Nous avons suivi à peu près les récits de Savary et de Guy Guerry, qui fut témoin oculaire de ces évènements. Il fut même accusé par quelques patriotes de Tiffauges d' "avoir ordonné le massacre de ces premières victimes de la guerre civile". En tout cas, il les aurait laissé périr sans intervenir, quoique, les voyant passer devant son portail, "ils eussent excité sa commisération, surtout le commandant Dudolt (de Douhet)". Lui-même devait périr misérablement plus tard, surpris par une patrouille républicaine, dans une métairie de Tiffauges.

Montaigu carte zzz

Le massacre des gardes nationaux de Mortagne eut lieu dans le bas-fond situé entre la Barillère et Melay, près de la Gouraudière. Les cadavres furent ensevelis çà et là dans les sillons et surtout "dans les gueules des fossés, presque à fleur de terre."

Boutillier de Saint-André - alors âgé d'une douzaine d'années - évoquait plus tard le souvenir de cette journée tragique et des suivantes où, à Mortagne, "les femmes, les enfants de ces malheureuses victimes parcouraient les rues en demandant partout leurs parents assassinés". Mais que pouvaient les habitants d'une petite ville sans fortifications sérieuses, "entourés d'une troupe immense de révoltés" ? Un certain nombre de Mortagnais se retirèrent à Cholet qui paraissait posséder quelques possibilités de résistance ... D'autres se cachèrent dans la vallée de la Sèvre.
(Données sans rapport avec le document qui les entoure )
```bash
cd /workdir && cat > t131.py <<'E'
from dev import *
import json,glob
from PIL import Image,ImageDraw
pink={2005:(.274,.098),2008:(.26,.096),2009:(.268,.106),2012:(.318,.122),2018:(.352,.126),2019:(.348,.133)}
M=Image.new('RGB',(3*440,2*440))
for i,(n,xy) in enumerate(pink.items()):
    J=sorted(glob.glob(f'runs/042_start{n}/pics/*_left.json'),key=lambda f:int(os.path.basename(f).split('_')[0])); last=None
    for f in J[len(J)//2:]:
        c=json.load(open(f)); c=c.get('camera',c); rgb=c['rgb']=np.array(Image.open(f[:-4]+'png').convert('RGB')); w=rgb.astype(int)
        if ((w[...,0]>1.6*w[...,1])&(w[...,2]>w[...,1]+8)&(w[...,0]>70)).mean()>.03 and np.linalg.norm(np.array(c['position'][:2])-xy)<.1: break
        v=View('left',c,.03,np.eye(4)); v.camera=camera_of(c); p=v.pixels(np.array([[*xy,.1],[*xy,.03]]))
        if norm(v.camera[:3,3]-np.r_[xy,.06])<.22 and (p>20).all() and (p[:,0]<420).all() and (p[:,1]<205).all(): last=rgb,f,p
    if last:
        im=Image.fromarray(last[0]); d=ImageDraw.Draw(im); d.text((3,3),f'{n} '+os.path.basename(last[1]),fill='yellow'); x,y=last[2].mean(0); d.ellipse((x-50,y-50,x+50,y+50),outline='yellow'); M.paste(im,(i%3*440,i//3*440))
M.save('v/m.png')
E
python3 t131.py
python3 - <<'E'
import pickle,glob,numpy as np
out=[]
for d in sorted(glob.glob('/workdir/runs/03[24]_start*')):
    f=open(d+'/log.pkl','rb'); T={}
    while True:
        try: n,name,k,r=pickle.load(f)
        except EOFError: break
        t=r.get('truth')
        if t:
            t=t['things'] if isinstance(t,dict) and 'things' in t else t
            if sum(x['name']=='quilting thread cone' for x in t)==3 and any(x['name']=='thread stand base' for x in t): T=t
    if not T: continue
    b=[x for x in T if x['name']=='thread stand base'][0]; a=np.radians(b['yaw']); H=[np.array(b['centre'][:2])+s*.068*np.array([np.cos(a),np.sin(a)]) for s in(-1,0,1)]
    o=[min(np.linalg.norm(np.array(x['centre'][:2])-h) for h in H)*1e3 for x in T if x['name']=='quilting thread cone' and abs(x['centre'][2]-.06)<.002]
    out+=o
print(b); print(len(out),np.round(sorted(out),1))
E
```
Dans les villages, tous les hommes capables de marcher furent contraints de se rendre aux rassemblements sous peine de mort ...

En 1800, la veuve du baron de Douhet, alors âgée de 62 ans, n'avait pas encore touché la pension qu'elle avait demandée "comme veuve d'un officier mort en combattant". Le 14 pluviôse, an VIII (3 février 1800), elle chargeait son compatriote, Boutillier des Hommelles, acquéreur de la Vachonnière, d'écrire une lettre à Chapelain, alors administrateur du département de la Vendée. "Elle la mérite, cette pension, disait Boutillier, parce qu'elle est pauvre et sans espérance d'en jouir longtemps ..."

Société des Sciences, Lettres & Beaux-Arts de Cholet - 1960 - p. 67 - 70

* Marie-Anne-Marguerite PORTAIL, fille de Daniel Portail et de Marie-Anne de Langis avait épousé, en premières noces, René-Marin de Rangot, écuyer, sieur de la Guillotière, le 9 janvier 1752 à Montaigu. Devenue veuve, elle épousa François de Douhet, le 8 septembre 1772 à Anxaumont (86).